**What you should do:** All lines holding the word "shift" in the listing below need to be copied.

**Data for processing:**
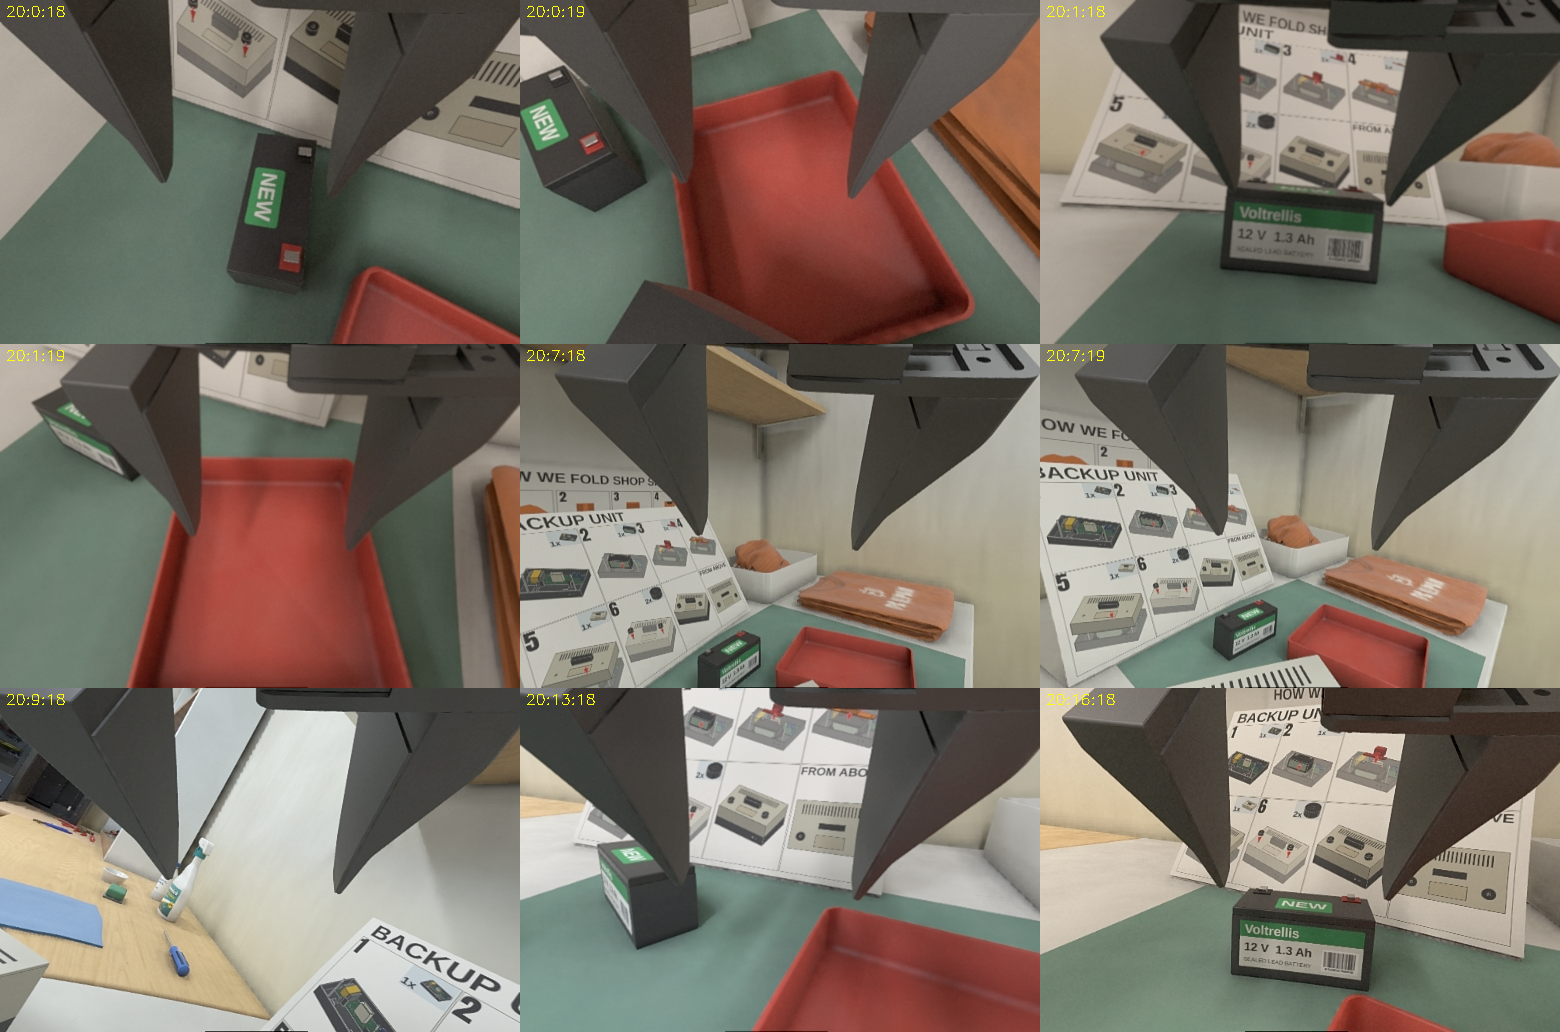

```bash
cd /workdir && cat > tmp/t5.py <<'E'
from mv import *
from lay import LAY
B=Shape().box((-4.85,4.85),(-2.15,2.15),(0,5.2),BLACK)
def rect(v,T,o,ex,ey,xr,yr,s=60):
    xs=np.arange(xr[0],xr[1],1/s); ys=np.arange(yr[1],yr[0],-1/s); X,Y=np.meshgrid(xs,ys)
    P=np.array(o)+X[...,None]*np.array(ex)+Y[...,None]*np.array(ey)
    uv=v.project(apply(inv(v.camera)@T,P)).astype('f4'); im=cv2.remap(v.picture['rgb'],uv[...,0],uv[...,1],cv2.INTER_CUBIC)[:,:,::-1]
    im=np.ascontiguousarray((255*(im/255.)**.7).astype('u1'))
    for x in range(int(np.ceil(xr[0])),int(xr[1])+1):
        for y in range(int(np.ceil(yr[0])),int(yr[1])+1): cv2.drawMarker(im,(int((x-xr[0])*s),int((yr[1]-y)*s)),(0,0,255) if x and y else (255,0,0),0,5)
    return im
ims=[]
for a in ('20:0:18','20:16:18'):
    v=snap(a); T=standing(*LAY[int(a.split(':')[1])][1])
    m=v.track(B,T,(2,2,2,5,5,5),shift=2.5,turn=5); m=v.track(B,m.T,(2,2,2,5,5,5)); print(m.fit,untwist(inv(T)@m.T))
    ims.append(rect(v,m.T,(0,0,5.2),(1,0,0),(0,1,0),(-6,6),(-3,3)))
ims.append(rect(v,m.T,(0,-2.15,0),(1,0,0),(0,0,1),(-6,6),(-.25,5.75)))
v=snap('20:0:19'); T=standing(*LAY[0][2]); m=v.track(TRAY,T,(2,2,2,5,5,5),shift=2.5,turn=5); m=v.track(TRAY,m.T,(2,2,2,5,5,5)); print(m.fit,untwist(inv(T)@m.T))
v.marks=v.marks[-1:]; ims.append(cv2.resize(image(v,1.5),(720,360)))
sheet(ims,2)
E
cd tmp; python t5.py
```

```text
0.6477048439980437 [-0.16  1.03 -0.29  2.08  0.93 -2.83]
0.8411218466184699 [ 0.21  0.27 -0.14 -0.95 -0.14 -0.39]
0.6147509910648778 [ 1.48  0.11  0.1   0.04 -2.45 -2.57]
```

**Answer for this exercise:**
    m=v.track(B,T,(2,2,2,5,5,5),shift=2.5,turn=5); m=v.track(B,m.T,(2,2,2,5,5,5)); print(m.fit,untwist(inv(T)@m.T))
v=snap('20:0:19'); T=standing(*LAY[0][2]); m=v.track(TRAY,T,(2,2,2,5,5,5),shift=2.5,turn=5); m=v.track(TRAY,m.T,(2,2,2,5,5,5)); print(m.fit,untwist(inv(T)@m.T))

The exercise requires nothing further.